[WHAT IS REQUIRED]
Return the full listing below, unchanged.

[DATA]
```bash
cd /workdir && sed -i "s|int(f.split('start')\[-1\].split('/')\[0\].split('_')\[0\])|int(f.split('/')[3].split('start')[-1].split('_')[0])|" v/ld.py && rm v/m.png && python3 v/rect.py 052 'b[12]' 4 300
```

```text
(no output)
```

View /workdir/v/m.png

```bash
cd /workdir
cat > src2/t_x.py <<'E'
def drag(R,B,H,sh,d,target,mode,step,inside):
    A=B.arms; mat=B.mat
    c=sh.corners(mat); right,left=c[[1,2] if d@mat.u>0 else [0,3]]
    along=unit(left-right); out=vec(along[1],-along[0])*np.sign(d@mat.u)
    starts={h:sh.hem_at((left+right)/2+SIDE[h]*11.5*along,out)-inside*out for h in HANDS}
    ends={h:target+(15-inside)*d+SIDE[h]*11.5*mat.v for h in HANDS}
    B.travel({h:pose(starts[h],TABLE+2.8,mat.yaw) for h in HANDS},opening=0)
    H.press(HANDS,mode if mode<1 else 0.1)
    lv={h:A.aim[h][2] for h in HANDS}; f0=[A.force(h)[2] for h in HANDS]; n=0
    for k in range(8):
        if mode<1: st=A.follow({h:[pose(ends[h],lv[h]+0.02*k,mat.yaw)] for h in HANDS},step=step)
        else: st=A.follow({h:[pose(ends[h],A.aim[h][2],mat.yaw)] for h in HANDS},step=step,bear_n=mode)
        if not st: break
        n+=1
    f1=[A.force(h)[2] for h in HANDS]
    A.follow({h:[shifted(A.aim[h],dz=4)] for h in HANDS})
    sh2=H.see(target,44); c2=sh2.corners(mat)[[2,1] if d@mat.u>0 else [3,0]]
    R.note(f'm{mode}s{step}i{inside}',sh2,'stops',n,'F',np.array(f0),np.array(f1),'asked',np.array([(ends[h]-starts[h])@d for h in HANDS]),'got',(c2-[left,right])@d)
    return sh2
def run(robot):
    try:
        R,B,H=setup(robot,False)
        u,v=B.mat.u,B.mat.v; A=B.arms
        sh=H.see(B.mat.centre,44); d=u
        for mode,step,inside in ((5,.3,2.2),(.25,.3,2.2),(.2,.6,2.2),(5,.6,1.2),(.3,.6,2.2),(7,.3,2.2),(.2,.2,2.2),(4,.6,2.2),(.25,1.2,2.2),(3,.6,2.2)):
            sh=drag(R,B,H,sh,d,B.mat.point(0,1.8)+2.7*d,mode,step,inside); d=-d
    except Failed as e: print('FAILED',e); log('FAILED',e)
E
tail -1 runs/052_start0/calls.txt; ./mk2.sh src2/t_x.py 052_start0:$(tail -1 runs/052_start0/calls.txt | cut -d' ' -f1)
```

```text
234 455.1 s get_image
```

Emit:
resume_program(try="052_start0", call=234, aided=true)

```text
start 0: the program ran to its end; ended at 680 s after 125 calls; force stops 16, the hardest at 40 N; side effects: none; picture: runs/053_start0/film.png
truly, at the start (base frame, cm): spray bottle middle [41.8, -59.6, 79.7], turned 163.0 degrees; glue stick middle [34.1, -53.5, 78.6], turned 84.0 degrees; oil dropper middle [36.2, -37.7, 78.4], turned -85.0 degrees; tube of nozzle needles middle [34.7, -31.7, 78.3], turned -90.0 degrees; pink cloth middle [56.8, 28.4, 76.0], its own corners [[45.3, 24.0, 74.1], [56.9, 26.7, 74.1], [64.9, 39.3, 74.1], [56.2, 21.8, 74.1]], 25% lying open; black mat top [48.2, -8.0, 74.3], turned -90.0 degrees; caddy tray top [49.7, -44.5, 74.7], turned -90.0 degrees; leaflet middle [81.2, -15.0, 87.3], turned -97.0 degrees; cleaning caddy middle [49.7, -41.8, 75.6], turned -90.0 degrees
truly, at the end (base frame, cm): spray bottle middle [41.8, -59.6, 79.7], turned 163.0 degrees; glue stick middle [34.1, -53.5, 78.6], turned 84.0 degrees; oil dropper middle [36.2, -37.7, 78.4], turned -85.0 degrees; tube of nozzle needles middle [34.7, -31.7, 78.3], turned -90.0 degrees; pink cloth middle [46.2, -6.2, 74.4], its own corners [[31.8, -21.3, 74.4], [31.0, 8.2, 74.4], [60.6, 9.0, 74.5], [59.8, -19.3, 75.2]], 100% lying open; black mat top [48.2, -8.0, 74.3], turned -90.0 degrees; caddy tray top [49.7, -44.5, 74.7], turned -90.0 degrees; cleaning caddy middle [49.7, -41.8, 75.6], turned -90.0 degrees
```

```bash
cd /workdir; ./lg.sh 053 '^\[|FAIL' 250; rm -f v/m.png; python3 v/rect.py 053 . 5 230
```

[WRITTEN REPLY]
```bash
cd /workdir && sed -i "s|int(f.split('start')\[-1\].split('/')\[0\].split('_')\[0\])|int(f.split('/')[3].split('start')[-1].split('_')[0])|" v/ld.py && rm v/m.png && python3 v/rect.py 052 'b[12]' 4 300
```

```text
(no output)
```

View /workdir/v/m.png

```bash
cd /workdir
cat > src2/t_x.py <<'E'
def drag(R,B,H,sh,d,target,mode,step,inside):
    A=B.arms; mat=B.mat
    c=sh.corners(mat); right,left=c[[1,2] if d@mat.u>0 else [0,3]]
    along=unit(left-right); out=vec(along[1],-along[0])*np.sign(d@mat.u)
    starts={h:sh.hem_at((left+right)/2+SIDE[h]*11.5*along,out)-inside*out for h in HANDS}
    ends={h:target+(15-inside)*d+SIDE[h]*11.5*mat.v for h in HANDS}
    B.travel({h:pose(starts[h],TABLE+2.8,mat.yaw) for h in HANDS},opening=0)
    H.press(HANDS,mode if mode<1 else 0.1)
    lv={h:A.aim[h][2] for h in HANDS}; f0=[A.force(h)[2] for h in HANDS]; n=0
    for k in range(8):
        if mode<1: st=A.follow({h:[pose(ends[h],lv[h]+0.02*k,mat.yaw)] for h in HANDS},step=step)
        else: st=A.follow({h:[pose(ends[h],A.aim[h][2],mat.yaw)] for h in HANDS},step=step,bear_n=mode)
        if not st: break
        n+=1
    f1=[A.force(h)[2] for h in HANDS]
    A.follow({h:[shifted(A.aim[h],dz=4)] for h in HANDS})
    sh2=H.see(target,44); c2=sh2.corners(mat)[[2,1] if d@mat.u>0 else [3,0]]
    R.note(f'm{mode}s{step}i{inside}',sh2,'stops',n,'F',np.array(f0),np.array(f1),'asked',np.array([(ends[h]-starts[h])@d for h in HANDS]),'got',(c2-[left,right])@d)
    return sh2
def run(robot):
    try:
        R,B,H=setup(robot,False)
        u,v=B.mat.u,B.mat.v; A=B.arms
        sh=H.see(B.mat.centre,44); d=u
        for mode,step,inside in ((5,.3,2.2),(.25,.3,2.2),(.2,.6,2.2),(5,.6,1.2),(.3,.6,2.2),(7,.3,2.2),(.2,.2,2.2),(4,.6,2.2),(.25,1.2,2.2),(3,.6,2.2)):
            sh=drag(R,B,H,sh,d,B.mat.point(0,1.8)+2.7*d,mode,step,inside); d=-d
    except Failed as e: print('FAILED',e); log('FAILED',e)
E
tail -1 runs/052_start0/calls.txt; ./mk2.sh src2/t_x.py 052_start0:$(tail -1 runs/052_start0/calls.txt | cut -d' ' -f1)
```

```text
234 455.1 s get_image
```

Emit:
resume_program(try="052_start0", call=234, aided=true)

```text
start 0: the program ran to its end; ended at 680 s after 125 calls; force stops 16, the hardest at 40 N; side effects: none; picture: runs/053_start0/film.png
truly, at the start (base frame, cm): spray bottle middle [41.8, -59.6, 79.7], turned 163.0 degrees; glue stick middle [34.1, -53.5, 78.6], turned 84.0 degrees; oil dropper middle [36.2, -37.7, 78.4], turned -85.0 degrees; tube of nozzle needles middle [34.7, -31.7, 78.3], turned -90.0 degrees; pink cloth middle [56.8, 28.4, 76.0], its own corners [[45.3, 24.0, 74.1], [56.9, 26.7, 74.1], [64.9, 39.3, 74.1], [56.2, 21.8, 74.1]], 25% lying open; black mat top [48.2, -8.0, 74.3], turned -90.0 degrees; caddy tray top [49.7, -44.5, 74.7], turned -90.0 degrees; leaflet middle [81.2, -15.0, 87.3], turned -97.0 degrees; cleaning caddy middle [49.7, -41.8, 75.6], turned -90.0 degrees
truly, at the end (base frame, cm): spray bottle middle [41.8, -59.6, 79.7], turned 163.0 degrees; glue stick middle [34.1, -53.5, 78.6], turned 84.0 degrees; oil dropper middle [36.2, -37.7, 78.4], turned -85.0 degrees; tube of nozzle needles middle [34.7, -31.7, 78.3], turned -90.0 degrees; pink cloth middle [46.2, -6.2, 74.4], its own corners [[31.8, -21.3, 74.4], [31.0, 8.2, 74.4], [60.6, 9.0, 74.5], [59.8, -19.3, 75.2]], 100% lying open; black mat top [48.2, -8.0, 74.3], turned -90.0 degrees; caddy tray top [49.7, -44.5, 74.7], turned -90.0 degrees; cleaning caddy middle [49.7, -41.8, 75.6], turned -90.0 degrees
```

```bash
cd /workdir; ./lg.sh 053 '^\[|FAIL' 250; rm -f v/m.png; python3 v/rect.py 053 . 5 230
```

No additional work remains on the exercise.